The author notes that bipolar disorder can be treated and parents should have treatment, although they often may resist their treatment. (I imagine that during the “psychotic delusion” part of the bipolar disorder, one may think the medicine he or she has been given is harmful. Or that the neighbor or relative who is truly, truly trying to help is “spying” or “out to get them.”)

I can SO relate to the girl in this book.  Her mom is in a good mood when she leaves for school, but is angry when she gets home.  It leaves her to wonder “What did I do wrong?”  She calls her grandma, who tells her she’s done nothing wrong.  “You know that your mother has problems, and she hasn’t gotten the help she needs.  I hope that one day she will.  But your mother loves you even when she’s yelling.”

I can relate to this girl because it was like that with MY mom.  One minute, she was fine (at least she wasn’t screaming and yelling!) and the next I wondered what I did wrong.

I cried while reading this book because I did not have a grandmother to call, to comfort me and remind me that mommy still loves me and is not mad at me.  A few days ago, my younger sister and I talked about this.  She doesn’t believe that mom loves her.  It took me a long time (almost 30 years) to realize that yes, mom does, but because of something in her head mom can’t be the “mommy” that I wanted her to be.  Still happens today. I’m 36 years old.  I have to keep reminding myself that “this isn’t mom talking, it’s the mental illness.”  It is so hard to keep that straight!

I did not have a “secret snack” or people I could call.  I truly believed that I was the problem, and that mom was mad at me, and why would a neighbor help me, after all I was a problem child and caused my mom such grief.

I cried reading the book also because I wonder, had mom had the medications or therapy or social support that she needed. . . where would I be today?  Another sense of grief, loss.

And yet if she had, then I would not be the person I am today.  Hmm.

Sometimes My Mommy Gets Angry, by Bebe Moore Campbell (illustrated by E. B. Lewis)

From broken to healed

Being a parent is a huge responsibility.
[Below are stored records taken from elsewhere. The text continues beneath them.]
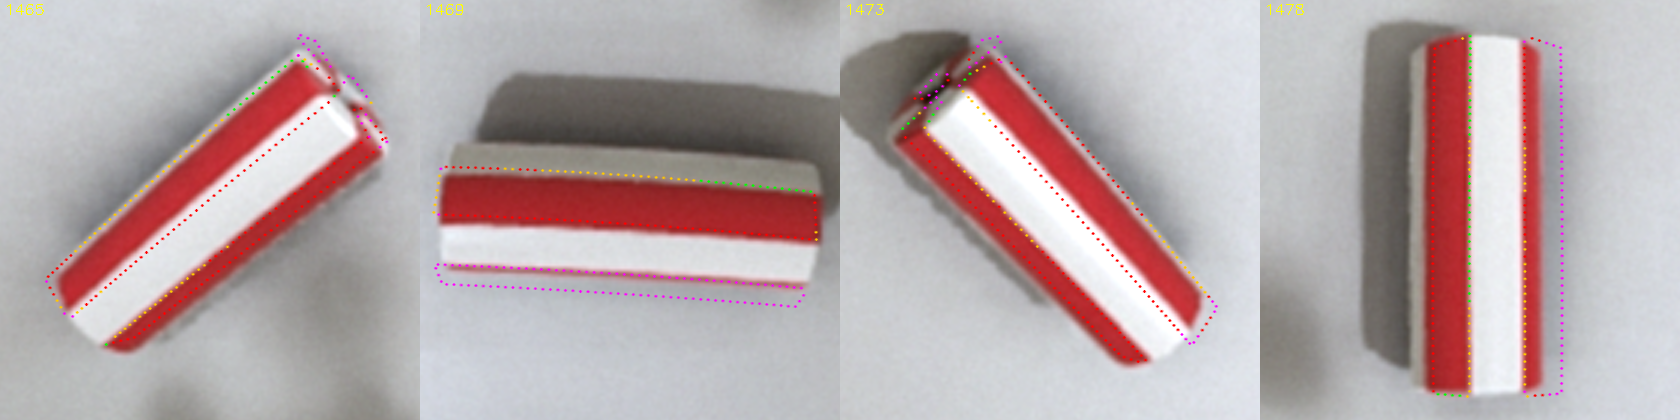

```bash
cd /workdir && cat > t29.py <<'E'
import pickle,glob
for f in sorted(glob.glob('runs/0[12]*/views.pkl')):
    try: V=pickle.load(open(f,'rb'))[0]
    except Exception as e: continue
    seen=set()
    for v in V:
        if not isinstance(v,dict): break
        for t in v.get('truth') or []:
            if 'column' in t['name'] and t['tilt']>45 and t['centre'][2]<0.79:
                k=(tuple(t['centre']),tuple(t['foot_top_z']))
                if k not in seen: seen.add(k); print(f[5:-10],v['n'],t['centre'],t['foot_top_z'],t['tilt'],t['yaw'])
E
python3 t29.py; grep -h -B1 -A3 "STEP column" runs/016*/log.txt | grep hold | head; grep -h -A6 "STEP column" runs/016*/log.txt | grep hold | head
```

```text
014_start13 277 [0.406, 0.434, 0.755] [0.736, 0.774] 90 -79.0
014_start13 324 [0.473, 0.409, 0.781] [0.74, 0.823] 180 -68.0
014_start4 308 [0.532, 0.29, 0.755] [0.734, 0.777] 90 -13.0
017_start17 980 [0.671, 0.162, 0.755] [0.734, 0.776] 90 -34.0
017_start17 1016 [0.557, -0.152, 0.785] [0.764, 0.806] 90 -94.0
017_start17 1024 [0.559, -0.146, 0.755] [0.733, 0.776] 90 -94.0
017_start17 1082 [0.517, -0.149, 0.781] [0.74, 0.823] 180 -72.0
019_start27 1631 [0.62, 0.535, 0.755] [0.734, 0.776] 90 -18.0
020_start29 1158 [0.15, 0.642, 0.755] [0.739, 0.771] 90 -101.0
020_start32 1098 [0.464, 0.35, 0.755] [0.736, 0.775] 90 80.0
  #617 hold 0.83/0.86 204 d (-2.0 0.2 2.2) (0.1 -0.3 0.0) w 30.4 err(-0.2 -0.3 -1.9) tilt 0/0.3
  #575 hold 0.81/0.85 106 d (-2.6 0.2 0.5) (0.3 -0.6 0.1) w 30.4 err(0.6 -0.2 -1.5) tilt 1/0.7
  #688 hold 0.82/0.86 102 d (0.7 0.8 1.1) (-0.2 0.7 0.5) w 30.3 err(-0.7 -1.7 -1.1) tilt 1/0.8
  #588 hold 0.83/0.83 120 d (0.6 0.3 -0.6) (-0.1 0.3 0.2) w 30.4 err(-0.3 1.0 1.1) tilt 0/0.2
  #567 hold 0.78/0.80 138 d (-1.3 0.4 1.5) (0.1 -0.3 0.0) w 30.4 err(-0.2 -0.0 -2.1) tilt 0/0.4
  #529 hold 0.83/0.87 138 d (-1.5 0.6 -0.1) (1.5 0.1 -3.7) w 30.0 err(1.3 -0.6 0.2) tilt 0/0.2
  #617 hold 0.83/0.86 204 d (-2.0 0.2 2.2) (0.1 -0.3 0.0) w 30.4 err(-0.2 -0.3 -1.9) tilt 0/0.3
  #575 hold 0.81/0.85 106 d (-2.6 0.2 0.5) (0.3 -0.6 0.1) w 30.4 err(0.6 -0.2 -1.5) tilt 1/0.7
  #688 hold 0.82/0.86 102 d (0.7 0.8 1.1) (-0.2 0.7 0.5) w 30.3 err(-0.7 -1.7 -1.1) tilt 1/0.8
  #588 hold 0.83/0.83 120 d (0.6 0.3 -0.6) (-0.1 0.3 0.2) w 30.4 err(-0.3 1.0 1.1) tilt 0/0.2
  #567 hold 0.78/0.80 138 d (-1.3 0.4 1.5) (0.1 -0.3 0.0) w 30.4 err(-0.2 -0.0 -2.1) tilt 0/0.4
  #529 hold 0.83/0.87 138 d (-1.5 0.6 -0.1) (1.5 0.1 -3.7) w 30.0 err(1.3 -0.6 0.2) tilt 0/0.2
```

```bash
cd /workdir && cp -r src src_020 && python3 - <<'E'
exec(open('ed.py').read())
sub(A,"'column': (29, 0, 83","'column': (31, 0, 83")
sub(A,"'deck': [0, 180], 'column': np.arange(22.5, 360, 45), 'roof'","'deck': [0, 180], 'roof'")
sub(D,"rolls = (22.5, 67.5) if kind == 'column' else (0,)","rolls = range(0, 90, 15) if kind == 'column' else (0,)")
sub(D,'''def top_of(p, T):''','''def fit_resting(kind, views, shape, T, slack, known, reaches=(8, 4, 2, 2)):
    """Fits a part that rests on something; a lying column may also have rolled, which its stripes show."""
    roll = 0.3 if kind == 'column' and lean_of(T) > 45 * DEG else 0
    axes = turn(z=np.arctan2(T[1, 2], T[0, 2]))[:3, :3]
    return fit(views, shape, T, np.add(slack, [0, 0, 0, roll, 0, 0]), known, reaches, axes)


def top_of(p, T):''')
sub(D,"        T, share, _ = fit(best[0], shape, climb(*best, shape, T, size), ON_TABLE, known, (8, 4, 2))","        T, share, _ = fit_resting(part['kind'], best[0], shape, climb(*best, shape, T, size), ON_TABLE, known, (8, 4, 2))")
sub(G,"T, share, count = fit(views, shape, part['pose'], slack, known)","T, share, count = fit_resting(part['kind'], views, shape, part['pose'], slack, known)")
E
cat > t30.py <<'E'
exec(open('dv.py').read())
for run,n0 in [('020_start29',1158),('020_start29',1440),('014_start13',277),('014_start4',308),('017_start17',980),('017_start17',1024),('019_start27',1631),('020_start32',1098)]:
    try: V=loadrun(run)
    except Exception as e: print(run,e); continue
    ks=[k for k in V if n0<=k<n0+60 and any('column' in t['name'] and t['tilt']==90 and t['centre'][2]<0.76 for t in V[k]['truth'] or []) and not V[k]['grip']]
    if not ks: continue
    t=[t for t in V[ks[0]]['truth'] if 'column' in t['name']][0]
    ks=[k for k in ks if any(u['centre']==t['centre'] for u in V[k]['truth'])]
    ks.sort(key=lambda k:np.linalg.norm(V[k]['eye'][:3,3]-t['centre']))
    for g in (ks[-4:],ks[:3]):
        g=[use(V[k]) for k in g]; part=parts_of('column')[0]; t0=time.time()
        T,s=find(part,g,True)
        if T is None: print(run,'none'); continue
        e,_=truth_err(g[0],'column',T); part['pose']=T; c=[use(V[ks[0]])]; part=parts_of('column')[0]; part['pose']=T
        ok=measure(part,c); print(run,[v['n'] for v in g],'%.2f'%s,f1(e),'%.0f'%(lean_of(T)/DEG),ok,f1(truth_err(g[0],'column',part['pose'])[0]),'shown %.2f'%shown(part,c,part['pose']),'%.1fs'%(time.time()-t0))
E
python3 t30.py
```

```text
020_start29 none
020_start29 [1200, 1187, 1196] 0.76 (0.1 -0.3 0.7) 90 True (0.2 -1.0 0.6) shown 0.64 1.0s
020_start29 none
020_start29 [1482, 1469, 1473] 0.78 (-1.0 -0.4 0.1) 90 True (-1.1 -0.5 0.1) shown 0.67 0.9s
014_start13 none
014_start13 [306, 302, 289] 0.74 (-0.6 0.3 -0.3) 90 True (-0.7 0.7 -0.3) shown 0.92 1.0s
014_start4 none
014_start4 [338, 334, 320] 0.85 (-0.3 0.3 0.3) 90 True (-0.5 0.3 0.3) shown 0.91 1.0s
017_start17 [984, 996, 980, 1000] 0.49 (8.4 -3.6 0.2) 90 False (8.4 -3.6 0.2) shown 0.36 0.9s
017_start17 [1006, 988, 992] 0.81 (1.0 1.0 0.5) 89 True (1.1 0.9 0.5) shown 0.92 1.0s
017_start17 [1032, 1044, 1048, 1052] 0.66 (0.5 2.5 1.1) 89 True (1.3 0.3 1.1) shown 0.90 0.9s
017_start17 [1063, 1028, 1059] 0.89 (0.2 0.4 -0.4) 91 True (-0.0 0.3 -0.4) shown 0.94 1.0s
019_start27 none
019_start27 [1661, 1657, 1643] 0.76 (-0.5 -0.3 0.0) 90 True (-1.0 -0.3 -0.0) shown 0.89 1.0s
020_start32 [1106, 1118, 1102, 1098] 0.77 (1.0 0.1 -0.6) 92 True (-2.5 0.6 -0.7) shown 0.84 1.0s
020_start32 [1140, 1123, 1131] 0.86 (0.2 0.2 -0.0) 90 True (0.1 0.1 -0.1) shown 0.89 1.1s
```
You have this little child in your hands, their very heart and soul. It’s scary. If you make a misteak are you going to mess up this innocent child for the rest of his life?

And yet no parent is perfect. It’s just not possible to be. I guess that means that all children are messed up, some worse than others.

I hate to hear the news sometimes. A child molested. A child left in the trunk of a car. A child beaten. A child drowned. A child starved. Life is cruel and children get hurt. No matter what the parents do, it’s the kids who suffer for it.

So I think of my pain and past and there’s just no comparison. So what if my mom was nasty and mean. I should be able to shrug it off and go on. Who cares that she demanded perfection and wasn’t content with my best work at school or at home. At least I walked away from it. I survived, I lived through it, get on with life.

Then why do I treat my husband the way that she treated my father? And why do I find her words coming out of my mouth when I am angry with my children. And then I cringe for them, I remember how I hated her for how she treated me–and yet this is what I do to my very own, very precious children.

Sometimes I’ve wondered if I could have this surgically removed. I don’t know how to get rid of it. This whatever-you-want-to-call-it that I can’t get past in relating to my family.

Psalm 147.3: He healeth the broken in heart, and bindeth up their wounds.

Count me in that number, those broken in heart.  I need to be healed from something, I don’t even know what.